弔詭的是,《報導者》調查發現,國內曾有患者前往寮國、巴基斯坦接受器官移植,但相關案例卻未出現在官方通報統計中,顯示有患者的通報文件並不完整。
除了虛假或未申報,現行的通報數據亦難以反映真實的境外移植人數。若患者境外移植死亡,沒有機會返台接受後續治療,便不會進入通報系統;若移植失敗,將新種進去的腎臟立即摘除*,患者回來依據維持洗腎,這種狀況也未能反映在統計中。
新種進去的腎臟立即摘除*:腎臟移植手術是將健康的腎臟種入病人體內,原本病人身體的兩顆腎臟並不會移除;若手術失敗,便移除種入的腎臟。
通報制度的目的究竟是什麼?是為了掌握境外移植的人數?遏止旅行移植?防堵來源不明的器官買賣?還是提供臨床醫師更完整的術後照護資訊?從現行制度的設計與執行方式來看,答案並不明確。
對第一線醫師而言,通報制度難有實質效益。李志元直說,「通報的資料都不是我需要知道的資料;我想要的資料,通報中統統都沒有。」他指出,對移植醫師而言,最重要的是患者的人類白血球抗原(HLA)*詳細資料,這攸關後續免疫抑制藥物調整與抗體性排斥反應的診斷,而且必須在移植完成後第一時間取得,「回到台灣之後,通常就拿不到了。」
人類白血球抗原(HLA)*:HLA是器官移植前的臨床判斷依據,評估移植排斥的可能風險,若器官移植病患與捐者細胞的HLA符合試驗結果為陽性,可能會增加急性或早期移植排斥反應。

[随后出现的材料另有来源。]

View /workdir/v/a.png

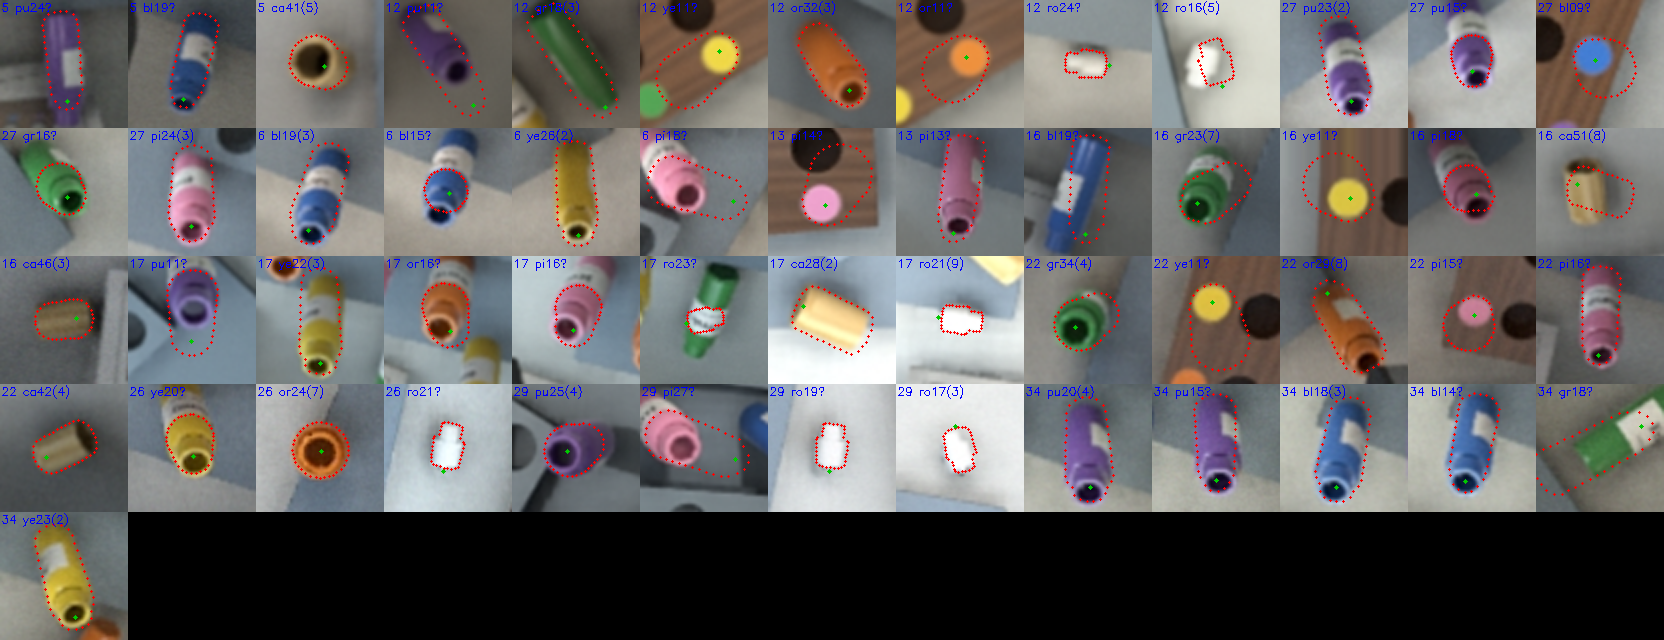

另外,外界最關心境外移植的器官來源是否合法,在通報制度同樣面臨限制。李明哲指出,「境外移植大部分器官來源都語焉不詳,醫師也沒有辦法從外觀上判斷,包含他的病歷紀錄也沒辦法得知器官來源,若沒有註明器官來源,我們只好認定為屍體器官。」
曾處理多起術後照護的吳欣旭也認為,通報的內容並不詳盡,甚至沒有要求捐贈者提出自願捐贈同意書或家屬同意書,「等同於通報做半套。」
政策是否要調整?衛福部醫事司副司長劉玉菁在接受《報導者》訪問時回應,目前通報制度沒有要加嚴,主要是希望民眾放心通報,不要有壓力。但她也透露,「行政查核上有局限性,至少護照、病歷資料上要跟通報資料吻合,但我們很難跨境到他國醫院裡查核,是不是這位醫師動刀。」
現行通報制度仍高度仰賴患者提供的資料,難以逐一查證其真實性,若刻意隱匿特定資訊也難以發現。多位專家均提醒,政府應審慎思考,通報實質目的性為何,是否應該以主動監測、專家審查、資料交叉鉤稽多面向做管理。
境外移植反映器捐制度缺口,與道德防線的反思
在醫療現場,醫師選擇協助眼前的病人,遵從救人的職責,但放在更大的脈絡下,是否等於協助了來源不明的器官買賣、陷入人權爭議的境外器官移植產業?
李明哲認為「法律是道德最後一道防線」。他指出,許多情況未必違法,卻仍值得醫界反思倫理正當性。
身為醫療人員,李明哲也坦言,「不可能責怪跑去國外做移植的人。」真正的癥結,在於器官移植始終存在供需失衡,只要患者有需求,就會有人提供供給,跨境移植市場才會因此成形。
看到境外移植的患者,李明哲自認會有點罪惡感,他強調:「為什麼民眾願意冒著生命危險,帶著大筆金錢到國外換一顆器官?為什麼醫療人員不能提供他們更有效的器官來源?這才是我們真正要審視的問題。」